Other electronic cash systems focus on the anonymous and traceable payment [16]. Schemes [11, 17] introduce the trusted third party (TTP) to trace double-spending. And only when some vital crime happens will the tracing be performed. Double-spending tracing schemes without TTP are also proposed in [6, 9]. In [13], a provably secure E-cash scheme with tracing is proposed.
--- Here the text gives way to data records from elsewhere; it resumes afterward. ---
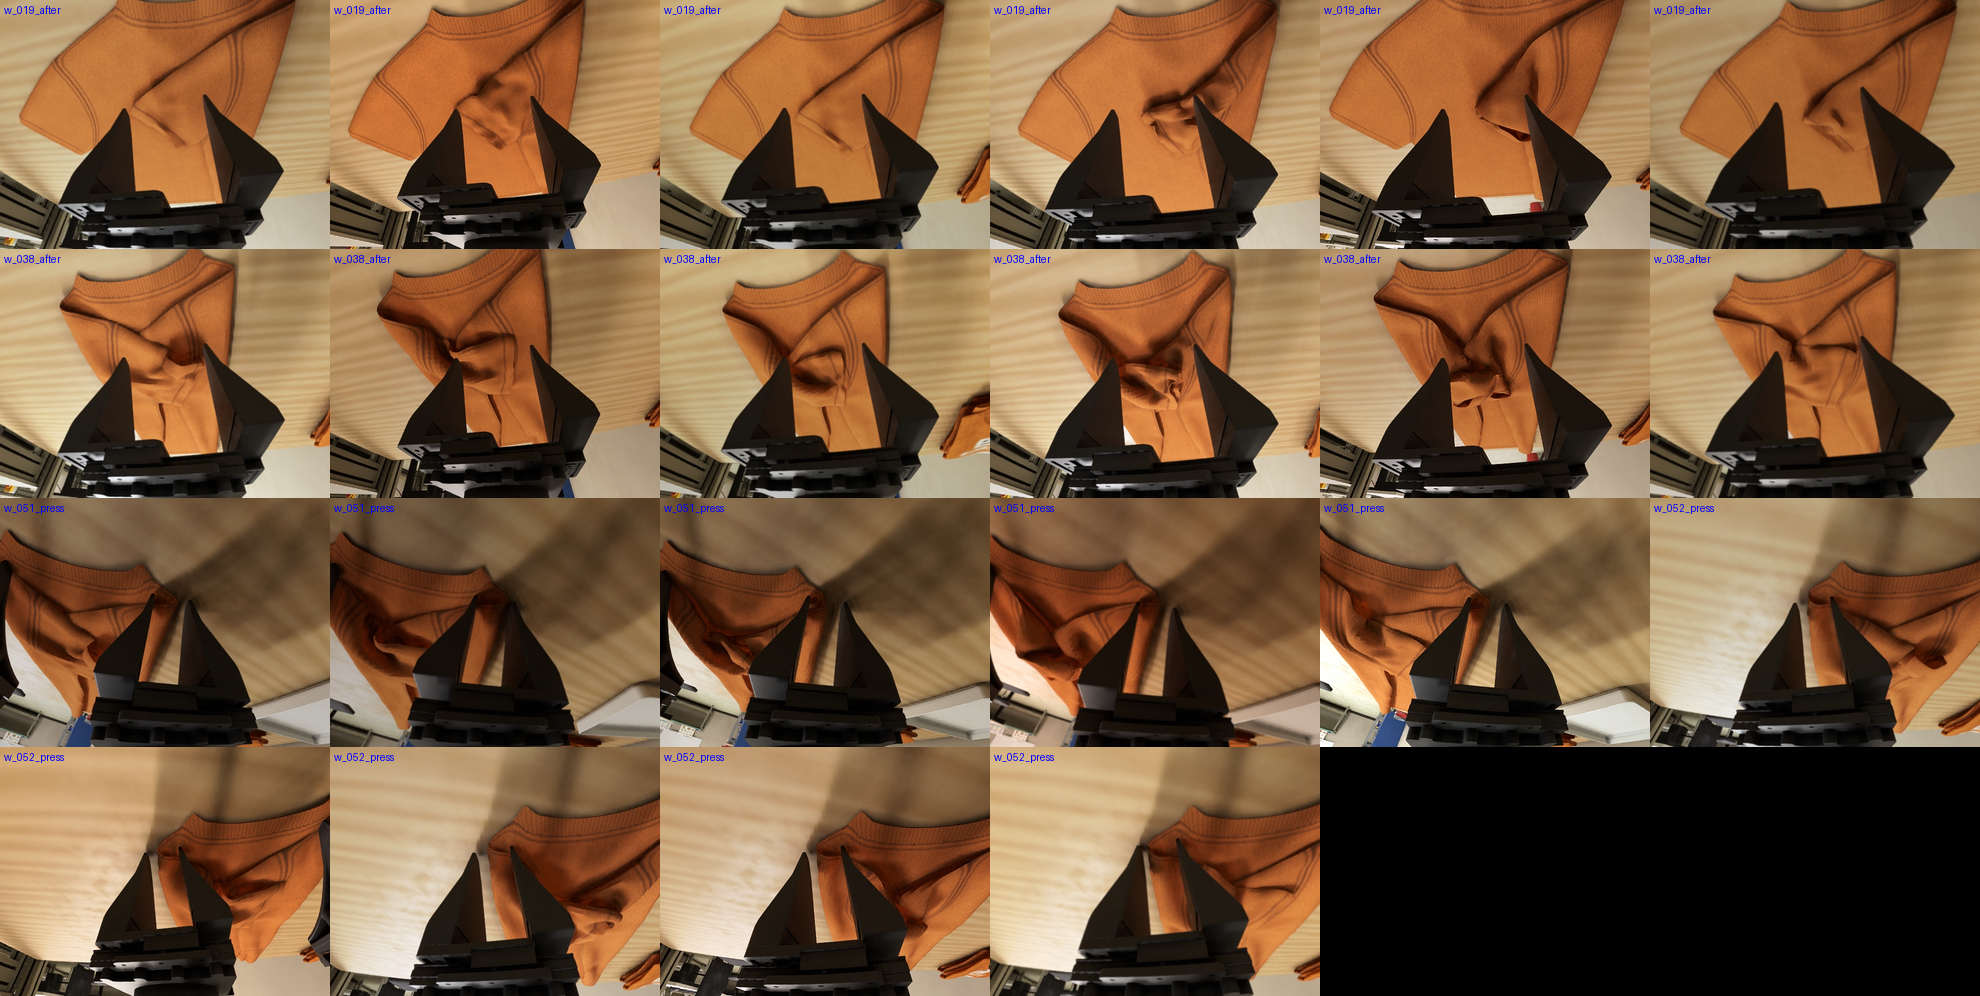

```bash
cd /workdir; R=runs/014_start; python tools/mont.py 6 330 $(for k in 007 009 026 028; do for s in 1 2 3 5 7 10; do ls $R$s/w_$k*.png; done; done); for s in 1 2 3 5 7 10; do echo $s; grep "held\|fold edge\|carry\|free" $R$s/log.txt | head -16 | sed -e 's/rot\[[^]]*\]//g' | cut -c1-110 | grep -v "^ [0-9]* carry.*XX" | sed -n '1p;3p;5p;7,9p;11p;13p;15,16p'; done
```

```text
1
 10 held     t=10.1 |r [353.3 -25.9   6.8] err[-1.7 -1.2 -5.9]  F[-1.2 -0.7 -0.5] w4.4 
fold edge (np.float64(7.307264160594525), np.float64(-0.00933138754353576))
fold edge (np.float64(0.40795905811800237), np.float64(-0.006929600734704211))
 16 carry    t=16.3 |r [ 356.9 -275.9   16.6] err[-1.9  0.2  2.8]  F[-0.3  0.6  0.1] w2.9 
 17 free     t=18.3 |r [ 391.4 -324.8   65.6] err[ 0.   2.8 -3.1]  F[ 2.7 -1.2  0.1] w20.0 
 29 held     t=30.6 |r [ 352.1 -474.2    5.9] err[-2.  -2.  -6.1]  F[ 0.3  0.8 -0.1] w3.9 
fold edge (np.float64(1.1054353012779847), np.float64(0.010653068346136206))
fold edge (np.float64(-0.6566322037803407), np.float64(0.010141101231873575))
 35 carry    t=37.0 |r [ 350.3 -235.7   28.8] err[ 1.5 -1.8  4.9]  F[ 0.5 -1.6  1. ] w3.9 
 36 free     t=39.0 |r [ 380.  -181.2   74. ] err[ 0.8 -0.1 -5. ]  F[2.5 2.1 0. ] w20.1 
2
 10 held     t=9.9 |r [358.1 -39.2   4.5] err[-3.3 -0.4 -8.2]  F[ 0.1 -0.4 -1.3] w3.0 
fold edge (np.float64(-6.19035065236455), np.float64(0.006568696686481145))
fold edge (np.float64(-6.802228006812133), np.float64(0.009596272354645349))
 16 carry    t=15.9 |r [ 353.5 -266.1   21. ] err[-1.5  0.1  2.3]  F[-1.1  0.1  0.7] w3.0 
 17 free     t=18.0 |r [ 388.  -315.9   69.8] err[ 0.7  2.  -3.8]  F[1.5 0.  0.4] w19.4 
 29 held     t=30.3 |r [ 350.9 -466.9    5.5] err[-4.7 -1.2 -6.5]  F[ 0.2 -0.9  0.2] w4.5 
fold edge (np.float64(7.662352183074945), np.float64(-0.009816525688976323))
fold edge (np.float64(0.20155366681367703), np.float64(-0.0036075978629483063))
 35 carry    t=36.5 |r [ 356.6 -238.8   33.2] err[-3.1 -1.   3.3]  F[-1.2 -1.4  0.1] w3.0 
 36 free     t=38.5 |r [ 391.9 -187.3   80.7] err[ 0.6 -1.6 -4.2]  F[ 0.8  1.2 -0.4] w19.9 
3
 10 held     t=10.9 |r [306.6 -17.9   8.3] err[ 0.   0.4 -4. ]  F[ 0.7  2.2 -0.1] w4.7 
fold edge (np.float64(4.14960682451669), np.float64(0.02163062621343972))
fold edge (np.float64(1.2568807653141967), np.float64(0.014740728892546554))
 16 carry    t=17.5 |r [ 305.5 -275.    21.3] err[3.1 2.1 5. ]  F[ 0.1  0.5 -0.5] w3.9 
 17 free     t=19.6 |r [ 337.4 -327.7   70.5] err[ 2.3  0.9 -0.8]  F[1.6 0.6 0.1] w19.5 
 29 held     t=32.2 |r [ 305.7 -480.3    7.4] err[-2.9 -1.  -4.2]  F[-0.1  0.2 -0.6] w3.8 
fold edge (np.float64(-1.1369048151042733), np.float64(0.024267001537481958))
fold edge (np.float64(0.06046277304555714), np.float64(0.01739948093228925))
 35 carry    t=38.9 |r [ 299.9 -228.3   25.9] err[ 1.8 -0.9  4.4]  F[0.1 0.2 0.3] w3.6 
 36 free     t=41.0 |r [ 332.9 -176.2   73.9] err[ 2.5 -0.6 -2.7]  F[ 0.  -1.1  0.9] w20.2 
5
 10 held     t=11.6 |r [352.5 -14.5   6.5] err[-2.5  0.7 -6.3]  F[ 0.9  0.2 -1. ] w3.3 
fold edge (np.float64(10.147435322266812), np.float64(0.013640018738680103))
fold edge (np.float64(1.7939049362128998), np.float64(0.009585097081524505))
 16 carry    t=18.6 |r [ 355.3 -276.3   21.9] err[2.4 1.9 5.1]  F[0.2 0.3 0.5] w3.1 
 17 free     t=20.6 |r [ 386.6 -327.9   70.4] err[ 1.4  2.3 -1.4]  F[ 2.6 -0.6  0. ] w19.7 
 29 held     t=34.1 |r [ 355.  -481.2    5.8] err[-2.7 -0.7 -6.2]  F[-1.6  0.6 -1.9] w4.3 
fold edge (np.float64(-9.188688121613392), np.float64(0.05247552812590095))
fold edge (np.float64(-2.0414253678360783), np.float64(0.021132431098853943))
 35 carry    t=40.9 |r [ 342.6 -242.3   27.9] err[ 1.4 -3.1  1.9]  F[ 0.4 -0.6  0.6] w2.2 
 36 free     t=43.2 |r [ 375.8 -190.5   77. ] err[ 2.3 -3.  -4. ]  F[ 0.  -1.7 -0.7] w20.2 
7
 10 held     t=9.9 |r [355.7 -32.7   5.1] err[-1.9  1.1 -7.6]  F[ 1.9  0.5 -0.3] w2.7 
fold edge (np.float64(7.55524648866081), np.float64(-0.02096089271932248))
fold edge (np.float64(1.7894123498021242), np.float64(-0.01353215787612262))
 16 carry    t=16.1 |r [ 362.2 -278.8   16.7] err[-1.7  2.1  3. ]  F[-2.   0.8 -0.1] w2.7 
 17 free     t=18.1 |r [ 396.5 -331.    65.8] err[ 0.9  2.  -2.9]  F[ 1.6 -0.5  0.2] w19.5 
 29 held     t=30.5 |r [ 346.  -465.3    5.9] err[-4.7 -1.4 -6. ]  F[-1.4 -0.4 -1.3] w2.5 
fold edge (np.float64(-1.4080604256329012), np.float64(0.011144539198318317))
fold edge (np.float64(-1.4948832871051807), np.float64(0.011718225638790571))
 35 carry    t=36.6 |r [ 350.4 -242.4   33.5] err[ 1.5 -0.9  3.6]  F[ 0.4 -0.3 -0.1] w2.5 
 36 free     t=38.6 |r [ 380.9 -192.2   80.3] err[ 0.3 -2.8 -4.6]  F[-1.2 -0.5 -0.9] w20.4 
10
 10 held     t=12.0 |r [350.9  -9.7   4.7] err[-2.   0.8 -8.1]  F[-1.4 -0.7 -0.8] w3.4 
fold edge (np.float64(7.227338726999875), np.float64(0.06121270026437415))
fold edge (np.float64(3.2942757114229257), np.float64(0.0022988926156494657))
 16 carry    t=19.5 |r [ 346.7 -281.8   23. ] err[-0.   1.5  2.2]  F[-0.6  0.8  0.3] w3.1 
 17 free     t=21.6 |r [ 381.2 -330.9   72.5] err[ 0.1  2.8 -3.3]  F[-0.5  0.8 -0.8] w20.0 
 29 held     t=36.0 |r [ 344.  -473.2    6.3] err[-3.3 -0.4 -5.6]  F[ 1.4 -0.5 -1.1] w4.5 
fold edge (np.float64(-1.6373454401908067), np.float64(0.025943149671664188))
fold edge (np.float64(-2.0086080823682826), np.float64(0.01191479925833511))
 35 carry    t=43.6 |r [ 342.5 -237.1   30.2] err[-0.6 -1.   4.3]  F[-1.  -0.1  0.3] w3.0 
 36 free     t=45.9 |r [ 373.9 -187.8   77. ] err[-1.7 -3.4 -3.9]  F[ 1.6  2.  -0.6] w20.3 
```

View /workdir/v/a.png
8 Conclusion and Future Work

In this paper, an accountable and transparent virtual economy system with four participant parties is proposed based on the scheme of Verito. Our system retains the properties of Verito while further study the anti-collusion problem. We introduce a new participant Payment to detect possible collusion. Our solution also enhances the security and reduces the dependency on Platform’s honesty.

Although our solution solves the problem of collusion, it introduces extra cost. How to reduce computation and communication overhead and make the system more efficient and feasible is an interesting problem. In future, we will also extend our scheme to other application situations.